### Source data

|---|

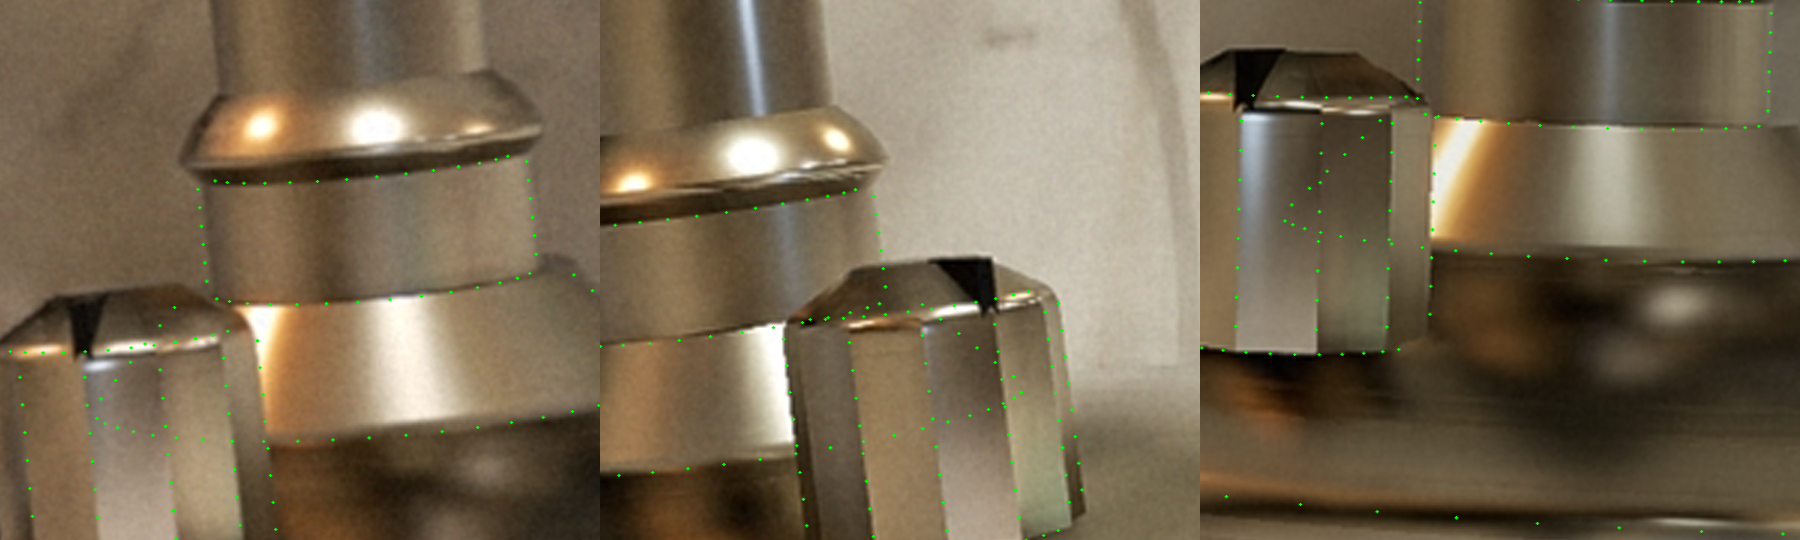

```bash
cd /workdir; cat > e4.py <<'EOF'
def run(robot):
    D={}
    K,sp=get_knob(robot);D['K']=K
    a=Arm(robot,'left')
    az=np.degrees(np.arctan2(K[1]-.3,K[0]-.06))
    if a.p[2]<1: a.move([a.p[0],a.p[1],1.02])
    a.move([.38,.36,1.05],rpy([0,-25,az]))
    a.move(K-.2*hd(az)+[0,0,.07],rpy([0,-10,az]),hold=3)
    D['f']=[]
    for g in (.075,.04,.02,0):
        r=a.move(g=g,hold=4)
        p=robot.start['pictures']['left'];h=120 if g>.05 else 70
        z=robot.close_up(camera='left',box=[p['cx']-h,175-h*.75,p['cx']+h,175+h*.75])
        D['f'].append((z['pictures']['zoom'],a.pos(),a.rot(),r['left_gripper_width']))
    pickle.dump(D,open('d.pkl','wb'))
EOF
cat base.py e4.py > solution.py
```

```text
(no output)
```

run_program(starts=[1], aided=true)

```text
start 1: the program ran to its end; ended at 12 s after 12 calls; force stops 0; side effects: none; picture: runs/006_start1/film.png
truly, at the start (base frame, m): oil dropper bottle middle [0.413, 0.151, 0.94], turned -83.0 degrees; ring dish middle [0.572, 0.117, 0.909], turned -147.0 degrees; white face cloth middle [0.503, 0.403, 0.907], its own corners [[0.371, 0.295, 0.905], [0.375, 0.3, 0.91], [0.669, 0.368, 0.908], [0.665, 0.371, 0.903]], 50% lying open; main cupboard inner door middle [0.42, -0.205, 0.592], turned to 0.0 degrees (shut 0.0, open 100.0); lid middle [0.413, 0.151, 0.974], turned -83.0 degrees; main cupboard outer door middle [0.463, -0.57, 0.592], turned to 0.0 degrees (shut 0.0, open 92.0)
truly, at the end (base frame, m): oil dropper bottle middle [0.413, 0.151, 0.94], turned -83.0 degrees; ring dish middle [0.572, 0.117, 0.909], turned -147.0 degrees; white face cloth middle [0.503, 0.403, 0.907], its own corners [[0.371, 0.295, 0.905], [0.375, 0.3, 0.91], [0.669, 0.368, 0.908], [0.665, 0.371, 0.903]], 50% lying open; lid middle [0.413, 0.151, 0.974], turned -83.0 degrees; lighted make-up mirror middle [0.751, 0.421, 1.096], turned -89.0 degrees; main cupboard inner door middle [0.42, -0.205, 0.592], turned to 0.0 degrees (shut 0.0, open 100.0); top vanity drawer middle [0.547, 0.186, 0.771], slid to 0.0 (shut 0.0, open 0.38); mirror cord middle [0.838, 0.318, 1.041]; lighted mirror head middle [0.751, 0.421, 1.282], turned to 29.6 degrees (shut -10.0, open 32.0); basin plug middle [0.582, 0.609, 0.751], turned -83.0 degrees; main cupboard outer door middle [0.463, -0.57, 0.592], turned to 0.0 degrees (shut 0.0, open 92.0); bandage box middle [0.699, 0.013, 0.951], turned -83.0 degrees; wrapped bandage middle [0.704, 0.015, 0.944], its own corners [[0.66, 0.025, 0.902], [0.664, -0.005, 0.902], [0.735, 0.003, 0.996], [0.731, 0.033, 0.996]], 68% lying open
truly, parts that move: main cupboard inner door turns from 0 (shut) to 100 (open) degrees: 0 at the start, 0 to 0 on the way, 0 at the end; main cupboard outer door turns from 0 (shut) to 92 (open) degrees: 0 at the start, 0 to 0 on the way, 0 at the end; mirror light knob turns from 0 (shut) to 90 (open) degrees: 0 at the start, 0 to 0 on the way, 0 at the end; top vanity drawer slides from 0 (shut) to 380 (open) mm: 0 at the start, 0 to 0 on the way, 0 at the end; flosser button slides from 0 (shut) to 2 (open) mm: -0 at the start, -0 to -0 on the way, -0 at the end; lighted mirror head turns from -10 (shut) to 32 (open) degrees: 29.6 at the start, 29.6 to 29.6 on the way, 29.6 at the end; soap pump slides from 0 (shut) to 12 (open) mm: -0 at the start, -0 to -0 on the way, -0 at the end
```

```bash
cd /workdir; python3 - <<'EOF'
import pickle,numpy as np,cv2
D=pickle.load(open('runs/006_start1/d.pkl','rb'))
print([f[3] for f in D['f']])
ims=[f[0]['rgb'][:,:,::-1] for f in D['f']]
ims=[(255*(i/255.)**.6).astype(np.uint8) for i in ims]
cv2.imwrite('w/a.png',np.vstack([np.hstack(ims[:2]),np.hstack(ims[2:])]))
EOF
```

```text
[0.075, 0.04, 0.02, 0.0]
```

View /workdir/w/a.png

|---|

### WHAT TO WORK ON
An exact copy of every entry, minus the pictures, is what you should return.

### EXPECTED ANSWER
```bash
cd /workdir; cat > e4.py <<'EOF'
def run(robot):
    D={}
    K,sp=get_knob(robot);D['K']=K
    a=Arm(robot,'left')
    az=np.degrees(np.arctan2(K[1]-.3,K[0]-.06))
    if a.p[2]<1: a.move([a.p[0],a.p[1],1.02])
    a.move([.38,.36,1.05],rpy([0,-25,az]))
    a.move(K-.2*hd(az)+[0,0,.07],rpy([0,-10,az]),hold=3)
    D['f']=[]
    for g in (.075,.04,.02,0):
        r=a.move(g=g,hold=4)
        p=robot.start['pictures']['left'];h=120 if g>.05 else 70
        z=robot.close_up(camera='left',box=[p['cx']-h,175-h*.75,p['cx']+h,175+h*.75])
        D['f'].append((z['pictures']['zoom'],a.pos(),a.rot(),r['left_gripper_width']))
    pickle.dump(D,open('d.pkl','wb'))
EOF
cat base.py e4.py > solution.py
```

```text
(no output)
```

run_program(starts=[1], aided=true)

```text
start 1: the program ran to its end; ended at 12 s after 12 calls; force stops 0; side effects: none; picture: runs/006_start1/film.png
truly, at the start (base frame, m): oil dropper bottle middle [0.413, 0.151, 0.94], turned -83.0 degrees; ring dish middle [0.572, 0.117, 0.909], turned -147.0 degrees; white face cloth middle [0.503, 0.403, 0.907], its own corners [[0.371, 0.295, 0.905], [0.375, 0.3, 0.91], [0.669, 0.368, 0.908], [0.665, 0.371, 0.903]], 50% lying open; main cupboard inner door middle [0.42, -0.205, 0.592], turned to 0.0 degrees (shut 0.0, open 100.0); lid middle [0.413, 0.151, 0.974], turned -83.0 degrees; main cupboard outer door middle [0.463, -0.57, 0.592], turned to 0.0 degrees (shut 0.0, open 92.0)
truly, at the end (base frame, m): oil dropper bottle middle [0.413, 0.151, 0.94], turned -83.0 degrees; ring dish middle [0.572, 0.117, 0.909], turned -147.0 degrees; white face cloth middle [0.503, 0.403, 0.907], its own corners [[0.371, 0.295, 0.905], [0.375, 0.3, 0.91], [0.669, 0.368, 0.908], [0.665, 0.371, 0.903]], 50% lying open; lid middle [0.413, 0.151, 0.974], turned -83.0 degrees; lighted make-up mirror middle [0.751, 0.421, 1.096], turned -89.0 degrees; main cupboard inner door middle [0.42, -0.205, 0.592], turned to 0.0 degrees (shut 0.0, open 100.0); top vanity drawer middle [0.547, 0.186, 0.771], slid to 0.0 (shut 0.0, open 0.38); mirror cord middle [0.838, 0.318, 1.041]; lighted mirror head middle [0.751, 0.421, 1.282], turned to 29.6 degrees (shut -10.0, open 32.0); basin plug middle [0.582, 0.609, 0.751], turned -83.0 degrees; main cupboard outer door middle [0.463, -0.57, 0.592], turned to 0.0 degrees (shut 0.0, open 92.0); bandage box middle [0.699, 0.013, 0.951], turned -83.0 degrees; wrapped bandage middle [0.704, 0.015, 0.944], its own corners [[0.66, 0.025, 0.902], [0.664, -0.005, 0.902], [0.735, 0.003, 0.996], [0.731, 0.033, 0.996]], 68% lying open
truly, parts that move: main cupboard inner door turns from 0 (shut) to 100 (open) degrees: 0 at the start, 0 to 0 on the way, 0 at the end; main cupboard outer door turns from 0 (shut) to 92 (open) degrees: 0 at the start, 0 to 0 on the way, 0 at the end; mirror light knob turns from 0 (shut) to 90 (open) degrees: 0 at the start, 0 to 0 on the way, 0 at the end; top vanity drawer slides from 0 (shut) to 380 (open) mm: 0 at the start, 0 to 0 on the way, 0 at the end; flosser button slides from 0 (shut) to 2 (open) mm: -0 at the start, -0 to -0 on the way, -0 at the end; lighted mirror head turns from -10 (shut) to 32 (open) degrees: 29.6 at the start, 29.6 to 29.6 on the way, 29.6 at the end; soap pump slides from 0 (shut) to 12 (open) mm: -0 at the start, -0 to -0 on the way, -0 at the end
```

```bash
cd /workdir; python3 - <<'EOF'
import pickle,numpy as np,cv2
D=pickle.load(open('runs/006_start1/d.pkl','rb'))
print([f[3] for f in D['f']])
ims=[f[0]['rgb'][:,:,::-1] for f in D['f']]
ims=[(255*(i/255.)**.6).astype(np.uint8) for i in ims]
cv2.imwrite('w/a.png',np.vstack([np.hstack(ims[:2]),np.hstack(ims[2:])]))
EOF
```

```text
[0.075, 0.04, 0.02, 0.0]
```

View /workdir/w/a.png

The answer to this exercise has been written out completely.